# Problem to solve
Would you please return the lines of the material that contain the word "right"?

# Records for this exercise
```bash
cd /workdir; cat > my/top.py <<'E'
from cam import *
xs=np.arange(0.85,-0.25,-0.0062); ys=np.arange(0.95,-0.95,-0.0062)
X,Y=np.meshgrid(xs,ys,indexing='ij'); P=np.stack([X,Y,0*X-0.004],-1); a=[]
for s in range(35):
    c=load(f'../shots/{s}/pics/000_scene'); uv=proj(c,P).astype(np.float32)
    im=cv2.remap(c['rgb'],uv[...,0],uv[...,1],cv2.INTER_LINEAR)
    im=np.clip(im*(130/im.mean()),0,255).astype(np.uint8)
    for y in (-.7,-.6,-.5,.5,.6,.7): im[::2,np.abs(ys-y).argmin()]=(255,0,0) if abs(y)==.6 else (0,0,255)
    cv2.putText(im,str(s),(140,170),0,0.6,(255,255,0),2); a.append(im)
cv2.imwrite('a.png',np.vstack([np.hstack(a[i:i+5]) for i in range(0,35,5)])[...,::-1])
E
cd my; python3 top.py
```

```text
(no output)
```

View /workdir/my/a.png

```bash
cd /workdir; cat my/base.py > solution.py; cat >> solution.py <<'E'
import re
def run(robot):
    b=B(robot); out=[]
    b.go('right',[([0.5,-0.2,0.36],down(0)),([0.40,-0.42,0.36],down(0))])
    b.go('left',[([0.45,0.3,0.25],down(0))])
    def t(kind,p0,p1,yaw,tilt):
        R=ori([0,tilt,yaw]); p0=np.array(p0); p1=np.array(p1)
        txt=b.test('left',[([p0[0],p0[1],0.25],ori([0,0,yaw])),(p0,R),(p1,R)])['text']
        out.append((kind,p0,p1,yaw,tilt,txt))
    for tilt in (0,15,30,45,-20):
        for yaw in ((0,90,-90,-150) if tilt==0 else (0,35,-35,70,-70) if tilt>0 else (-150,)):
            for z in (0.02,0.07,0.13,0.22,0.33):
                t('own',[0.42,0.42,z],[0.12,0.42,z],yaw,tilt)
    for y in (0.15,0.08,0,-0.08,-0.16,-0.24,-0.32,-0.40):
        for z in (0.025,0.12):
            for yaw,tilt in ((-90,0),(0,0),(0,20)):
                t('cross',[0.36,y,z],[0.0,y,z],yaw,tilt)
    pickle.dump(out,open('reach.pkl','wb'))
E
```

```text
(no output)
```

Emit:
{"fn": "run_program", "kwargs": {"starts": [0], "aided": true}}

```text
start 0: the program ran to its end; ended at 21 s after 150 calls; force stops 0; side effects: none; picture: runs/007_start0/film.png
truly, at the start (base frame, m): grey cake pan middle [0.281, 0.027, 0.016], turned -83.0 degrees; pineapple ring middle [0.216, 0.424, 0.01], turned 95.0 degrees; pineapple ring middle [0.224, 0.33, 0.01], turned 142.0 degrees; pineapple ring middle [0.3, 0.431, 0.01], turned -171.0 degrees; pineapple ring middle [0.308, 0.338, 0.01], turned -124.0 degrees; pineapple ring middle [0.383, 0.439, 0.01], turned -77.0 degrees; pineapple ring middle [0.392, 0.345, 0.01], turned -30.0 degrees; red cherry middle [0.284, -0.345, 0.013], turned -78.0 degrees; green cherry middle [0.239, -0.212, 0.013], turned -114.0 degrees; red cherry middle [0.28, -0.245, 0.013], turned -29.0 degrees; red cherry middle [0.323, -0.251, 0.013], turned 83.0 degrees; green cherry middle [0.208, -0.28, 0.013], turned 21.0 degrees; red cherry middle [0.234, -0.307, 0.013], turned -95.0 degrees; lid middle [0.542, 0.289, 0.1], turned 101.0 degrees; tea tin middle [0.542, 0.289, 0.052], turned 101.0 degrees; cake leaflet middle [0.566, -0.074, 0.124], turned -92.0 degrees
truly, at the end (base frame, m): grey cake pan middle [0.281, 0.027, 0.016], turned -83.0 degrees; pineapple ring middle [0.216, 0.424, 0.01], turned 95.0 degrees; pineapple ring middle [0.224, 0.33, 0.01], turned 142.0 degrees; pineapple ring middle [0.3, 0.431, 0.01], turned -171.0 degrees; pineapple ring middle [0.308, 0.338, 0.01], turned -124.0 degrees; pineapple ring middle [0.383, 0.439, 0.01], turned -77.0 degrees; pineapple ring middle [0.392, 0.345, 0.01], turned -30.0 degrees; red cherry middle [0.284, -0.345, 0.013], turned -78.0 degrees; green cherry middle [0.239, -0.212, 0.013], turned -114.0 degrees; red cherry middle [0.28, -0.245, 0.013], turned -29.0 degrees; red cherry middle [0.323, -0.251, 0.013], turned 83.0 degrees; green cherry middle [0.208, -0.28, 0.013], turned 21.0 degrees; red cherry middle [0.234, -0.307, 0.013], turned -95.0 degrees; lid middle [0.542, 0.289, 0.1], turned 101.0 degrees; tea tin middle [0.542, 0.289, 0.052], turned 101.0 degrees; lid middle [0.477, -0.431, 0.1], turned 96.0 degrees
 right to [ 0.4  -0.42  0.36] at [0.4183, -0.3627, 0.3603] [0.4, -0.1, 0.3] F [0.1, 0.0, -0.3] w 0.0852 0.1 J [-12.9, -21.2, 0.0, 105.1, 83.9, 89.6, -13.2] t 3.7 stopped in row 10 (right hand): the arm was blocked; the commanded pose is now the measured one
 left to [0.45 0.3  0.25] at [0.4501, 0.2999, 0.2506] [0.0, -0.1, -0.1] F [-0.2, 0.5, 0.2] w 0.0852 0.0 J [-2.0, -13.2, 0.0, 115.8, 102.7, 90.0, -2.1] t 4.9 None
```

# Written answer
    b.go('right',[([0.5,-0.2,0.36],down(0)),([0.40,-0.42,0.36],down(0))])
 right to [ 0.4  -0.42  0.36] at [0.4183, -0.3627, 0.3603] [0.4, -0.1, 0.3] F [0.1, 0.0, -0.3] w 0.0852 0.1 J [-12.9, -21.2, 0.0, 105.1, 83.9, 89.6, -13.2] t 3.7 stopped in row 10 (right hand): the arm was blocked; the commanded pose is now the measured one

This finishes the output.